Oxytocin release modulates acute neuroinflammation and improves brain development after pediatric traumatic brain injury

Pediatric traumatic brain injury (TBI) is a leading cause of death and disability early in life in infants, and its neurodevelopmental consequences cannot currently be effectively treated. Since TBI is associated with neuroinflammation, modulation of the post-injury neuroinflammatory response is a promising strategy. Oxytocin is thought to have anti-inflammatory properties and appears to play a role in clinical interventions that improve brain development in neonates. However, the underlying mechanisms remain unclear, as does its applicability to acute brain injury. Here we investigate the effects of chemogenetic modulation of endogenous oxytocin on acute neuroinflammation and on long-term brain development after TBI in postnatal day 7 (P7) male mice.
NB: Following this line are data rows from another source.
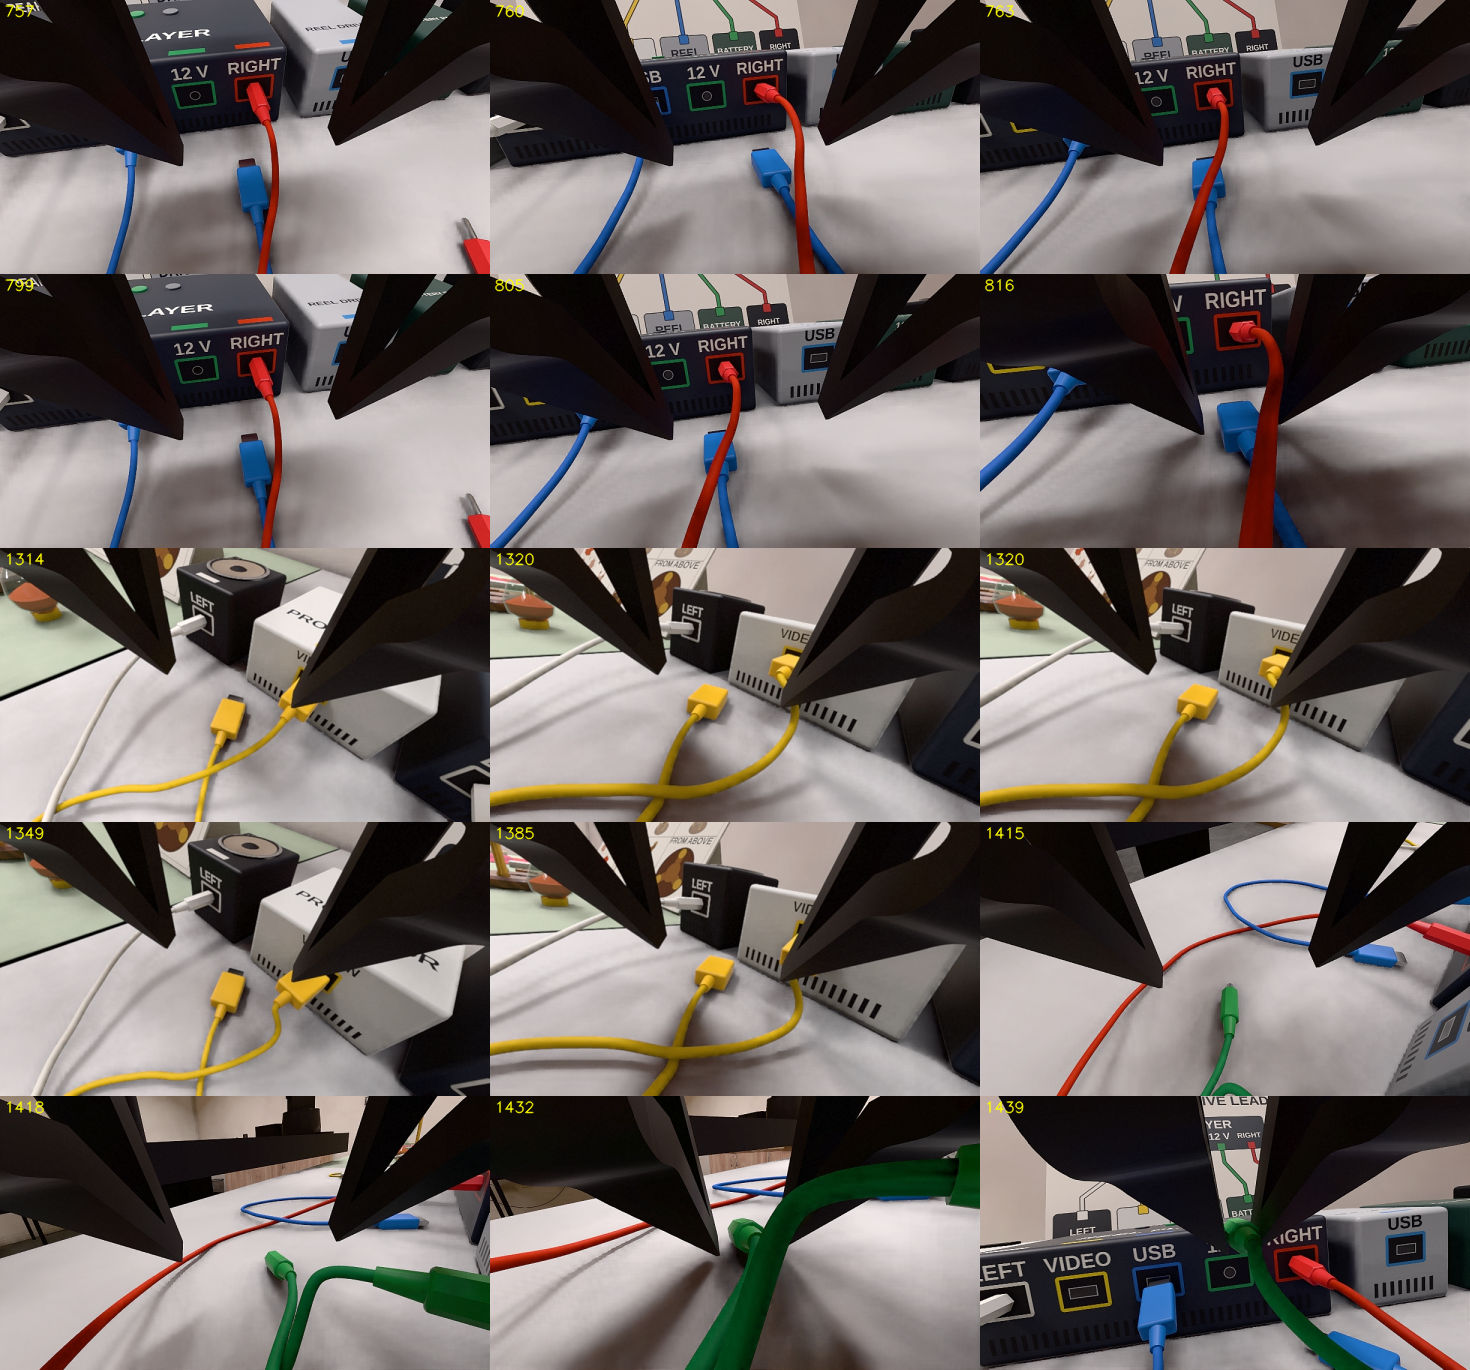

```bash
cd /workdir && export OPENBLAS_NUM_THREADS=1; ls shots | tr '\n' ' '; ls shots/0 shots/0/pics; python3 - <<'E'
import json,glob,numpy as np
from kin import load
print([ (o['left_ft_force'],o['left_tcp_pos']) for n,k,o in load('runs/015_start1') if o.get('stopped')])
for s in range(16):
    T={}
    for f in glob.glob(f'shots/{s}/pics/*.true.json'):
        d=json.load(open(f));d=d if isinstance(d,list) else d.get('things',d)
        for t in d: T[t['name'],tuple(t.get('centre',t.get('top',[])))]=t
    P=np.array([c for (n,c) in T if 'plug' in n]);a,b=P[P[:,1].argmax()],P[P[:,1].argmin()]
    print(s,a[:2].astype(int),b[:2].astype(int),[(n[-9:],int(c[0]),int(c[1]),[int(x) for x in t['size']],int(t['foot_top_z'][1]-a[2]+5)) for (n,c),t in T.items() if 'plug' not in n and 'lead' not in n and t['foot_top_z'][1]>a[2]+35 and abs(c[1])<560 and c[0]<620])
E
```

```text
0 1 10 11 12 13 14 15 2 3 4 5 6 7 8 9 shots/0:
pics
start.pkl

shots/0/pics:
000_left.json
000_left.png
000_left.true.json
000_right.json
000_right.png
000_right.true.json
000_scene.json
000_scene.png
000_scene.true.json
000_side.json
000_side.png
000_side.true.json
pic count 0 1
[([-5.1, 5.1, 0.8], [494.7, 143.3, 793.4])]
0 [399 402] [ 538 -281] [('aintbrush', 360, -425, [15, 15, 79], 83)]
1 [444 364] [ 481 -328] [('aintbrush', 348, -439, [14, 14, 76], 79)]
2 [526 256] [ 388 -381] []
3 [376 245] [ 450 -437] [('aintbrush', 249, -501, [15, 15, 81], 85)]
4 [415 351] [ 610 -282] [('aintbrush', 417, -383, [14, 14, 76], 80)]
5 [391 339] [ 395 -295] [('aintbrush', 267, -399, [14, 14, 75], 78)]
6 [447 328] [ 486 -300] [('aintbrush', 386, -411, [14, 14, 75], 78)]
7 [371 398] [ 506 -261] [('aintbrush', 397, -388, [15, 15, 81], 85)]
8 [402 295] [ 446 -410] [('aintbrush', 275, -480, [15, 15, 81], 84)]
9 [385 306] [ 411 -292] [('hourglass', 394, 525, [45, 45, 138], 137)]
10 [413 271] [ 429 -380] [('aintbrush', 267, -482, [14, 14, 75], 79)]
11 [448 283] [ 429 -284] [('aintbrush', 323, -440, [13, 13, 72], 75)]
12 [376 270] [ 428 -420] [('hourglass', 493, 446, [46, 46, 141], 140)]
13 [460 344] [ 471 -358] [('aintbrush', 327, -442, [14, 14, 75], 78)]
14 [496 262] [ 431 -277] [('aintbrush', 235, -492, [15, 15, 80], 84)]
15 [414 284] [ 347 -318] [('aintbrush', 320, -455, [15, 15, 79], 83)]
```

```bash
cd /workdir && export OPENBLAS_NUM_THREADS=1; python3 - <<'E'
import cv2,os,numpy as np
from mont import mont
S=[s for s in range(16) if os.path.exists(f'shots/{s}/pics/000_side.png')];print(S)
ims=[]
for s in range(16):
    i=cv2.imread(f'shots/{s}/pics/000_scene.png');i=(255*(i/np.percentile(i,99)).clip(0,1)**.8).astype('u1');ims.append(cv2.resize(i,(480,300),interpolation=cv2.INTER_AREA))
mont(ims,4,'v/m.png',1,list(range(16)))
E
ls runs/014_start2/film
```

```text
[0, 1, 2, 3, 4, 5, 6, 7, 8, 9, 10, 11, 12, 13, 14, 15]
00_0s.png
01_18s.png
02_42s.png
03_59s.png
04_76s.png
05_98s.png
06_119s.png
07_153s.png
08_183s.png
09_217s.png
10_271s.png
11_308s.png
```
We show that oxytocin release attenuates the acute neuroinflammatory response to TBI 24 hours after injury, by reducing the expression of immune- and inflammation-related genes in astrocytes and promoting gene pathways for brain repair and development in microglia. In the long term, oxytocin exposure ameliorates subcortical and cortical white matter damage after TBI, prevents hyperactivity and loss of social behavior, and restores TBI-induced alterations in resting-state functional connectivity of the isocortex. These findings enhance our understanding of the modulation of neuroinflammation and its long-term effects and support intervention related to endogenous oxytocin release as a promising neuroprotective strategy in pediatric TBI.